Queridos irmãos e irmãs
Meu coração não cabe dentro do peito de tanta
alegria, por ter vivido uma experiência ímpar, pessoal
e comunitária. Foi lindo, maravilhoso! Depois de quase cinco
anos da minha ordenação sentir como se tivesse sido
ordenado ontem.
Sou realmente privilegiado por viver em uma comunidade como esta,
onde choramos, sofremos, muitas vezes somos crucificados, mas capazes
de viver, em comunidade, o perdão, a graça e a glória
da ressurreição do Senhor.
Esta Semana Santa trouxe para mim as mais belas recordações
da minha caminhada vocacional, em Belo Horizonte e pelo interior de
Minas Gerais. Tudo aquilo que lá vivi, revivi neste ano, em
dobro na minha Paróquia, por isso considero-me agraciado por
fazer parte da família lauretana, com seus pecados, é
claro, mas também com as virtudes e a santidade desta Paróquia.
Muito obrigado, meu Deus, porque o Loreto existe, e de modo especial,
porque nós, Barnabitas, existimos também na caminhada
deste Povo de Deus.
Falando em Semana Santa tivemos uma semana intensa:
Segunda-feira, a Via Sacra, dos Grupos de Oração da
nossa Paróquia, segundo Pe. Arthur, foi linda e muito participada
por todos os fiéis.
Terça-feira, a Via Sacra da Família, emocionante. Há
alguns anos, não fazíamos este momento de oração
das famílias. Ouvindo o ensejo de alguns paroquianos, resgatamos
esta devoção da caminhada do Senhor rumo ao Calvário.
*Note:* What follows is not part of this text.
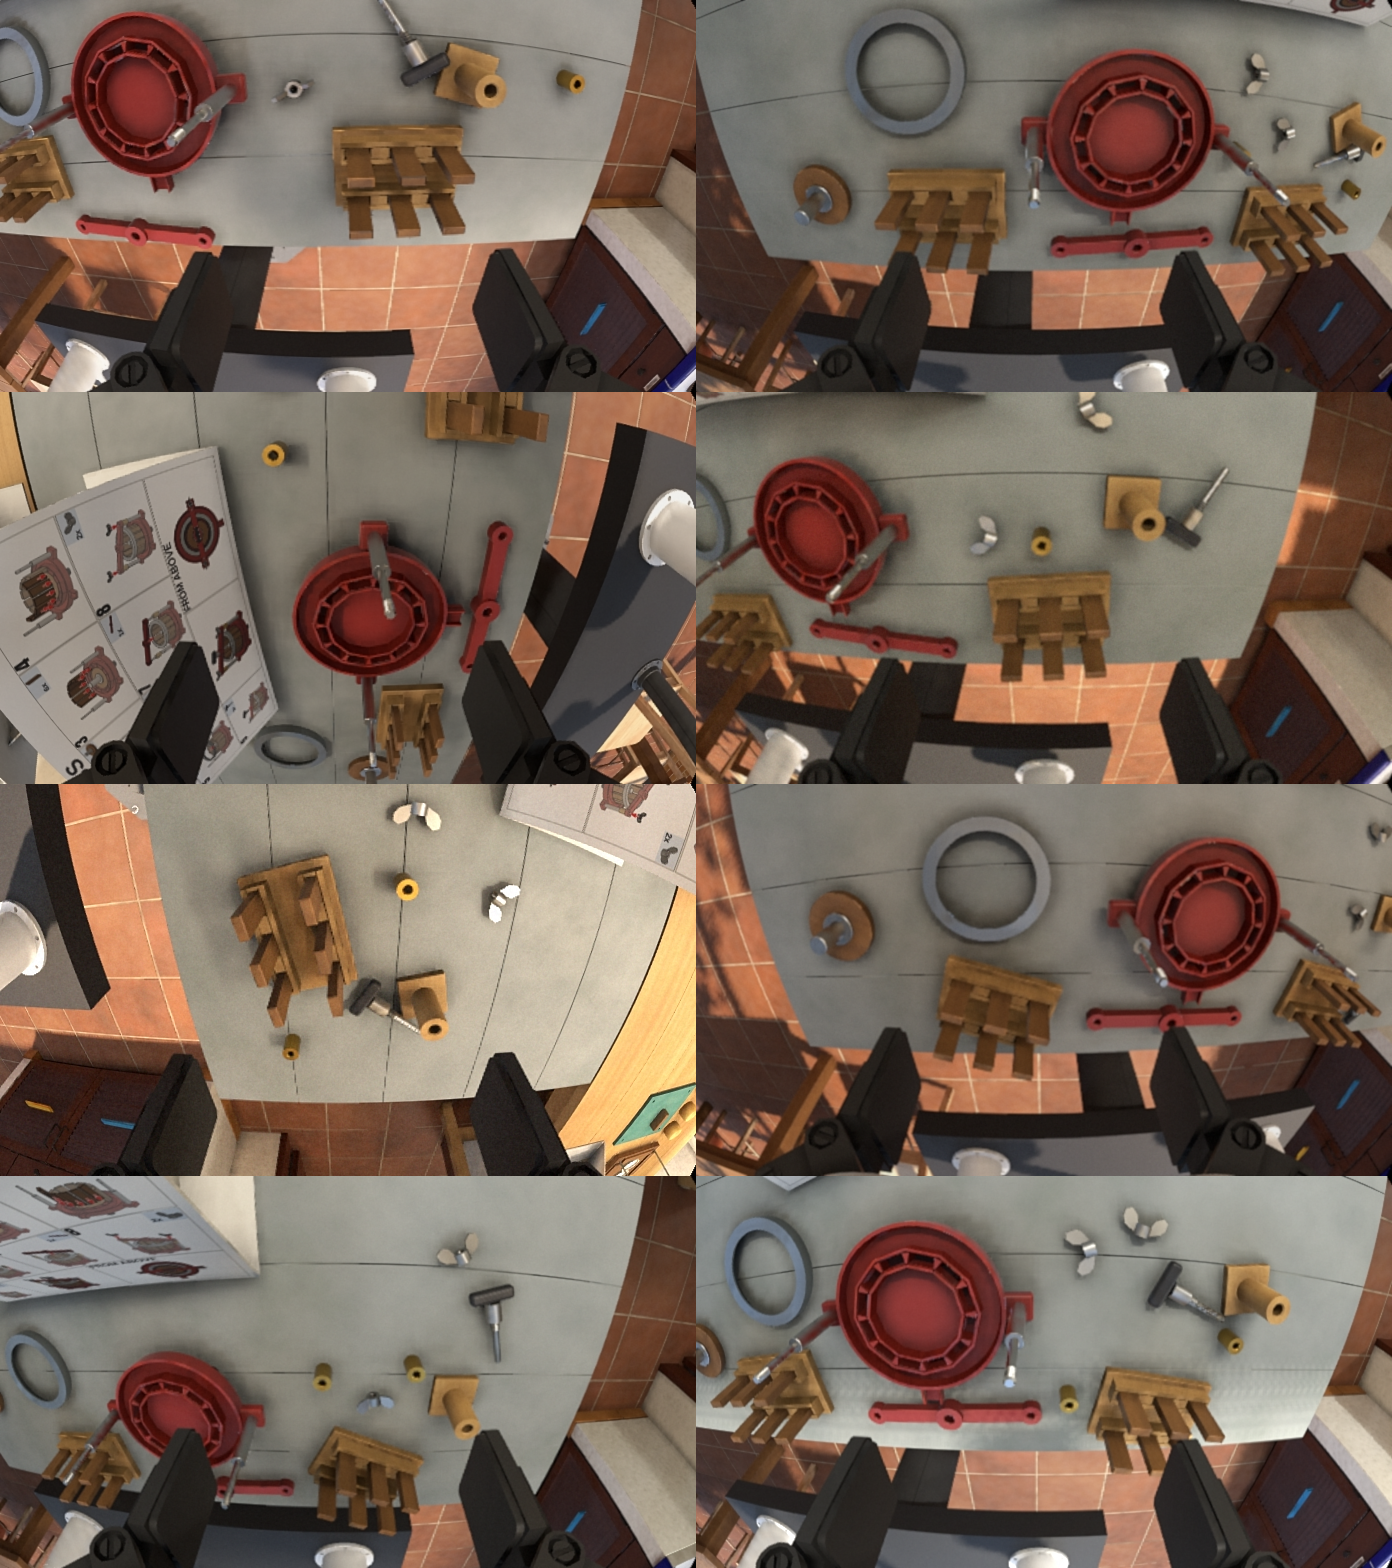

Quarta-feira, em celebração inédita em nossa
paróquia, realizamos a procissão do Senhor dos Passos,
ou seja, a Procissão do Encontro, ou das Sete Dores de Jesus
e de Nossa Senhora, fazendo o encontro destas dores, com as dores
da nossa comunidade. Entregando nas mãos d'Aquele que tudo
pode, as nossas esperanças e confiança de um mundo melhor.
O encontro do Senhor com sua Mãe, na frente da nossa matriz,
quando meditávamos a sexta dor, foi emocionante, não
houve quem conseguisse conter os soluços e as lágrimas.
Quinta-feira, o Lava-pés e a Missa da Instituição
da Eucaristia foi uma bênção, todos se emocionaram
ao lembrar que, quem verdadeiramente ama, se coloca a serviço
dos irmãos, como Jesus: " Se, portanto, eu, o Mestre e
o Senhor, vos lavei os pés, também deveis lavar os pés
uns dos outros". Jo 13, 14.
A Vigília do Horto, com 18 horas de duração,
recebeu intensa presença de fiéis, que se prostraram
aos pés de Jesus.
Sexta-feira da Paixão do Senhor, mesmo com a chuva, que caía
como torneiras abertas, não impediu o nosso povo de participar
da cerimônia, onde recordamos o sofrimento e a morte de Nosso
Senhor para a salvação da humanidade. O Loretão
estava repleto. Também foi surpreendente a procissão
do Senhor Morto pelas nossas ruas. A chuva caía e o povo não
arredava pé, cantando e rezando. Era a certeza da ressurreição
que viria.
Sábado Santo Vigília Pascal, vendo aquela multidão,
confesso que fiquei nervoso, mesmo já tendo vivido este momento
no ano passado. Mas neste ano foi peculiar, não dá para
explicar, pois eu já participei com grandes multidões,
em outros lugares, como no Vaticano. Mas lá são pessoas
de todos os lugares, aqui não, éramos todos de uma só
comunidade. Para mim, isto é que torna esta paróquia
sem igual, sobretudo, porque todo o planejamento foi como uma gravidez,
preparada minuciosamente pelas equipes de liturgia e a coordenadora
geral da comunidade.
Domingo de Páscoa, foi uma "maratona" de missas,
todas repletas de fiéis, sedentos do amor do Senhor.
As nossa Capelas: Rio das Pedras, segundo Pe. Arthur, também
não perdeu para o Loretão, muita gente e muita emoção.
No Sertão, Pe. Fernando e nosso futuro diácono Nelson
ficaram emocionados pelas maravilhas que presenciaram.
Diante de tudo isso que me resta dizer? Que Deus seja louvado sempre
pela nossa comunidade. Que o Senhor Ressuscitado os abençoe
e os conduza ao encontro dos irmãos necessitados.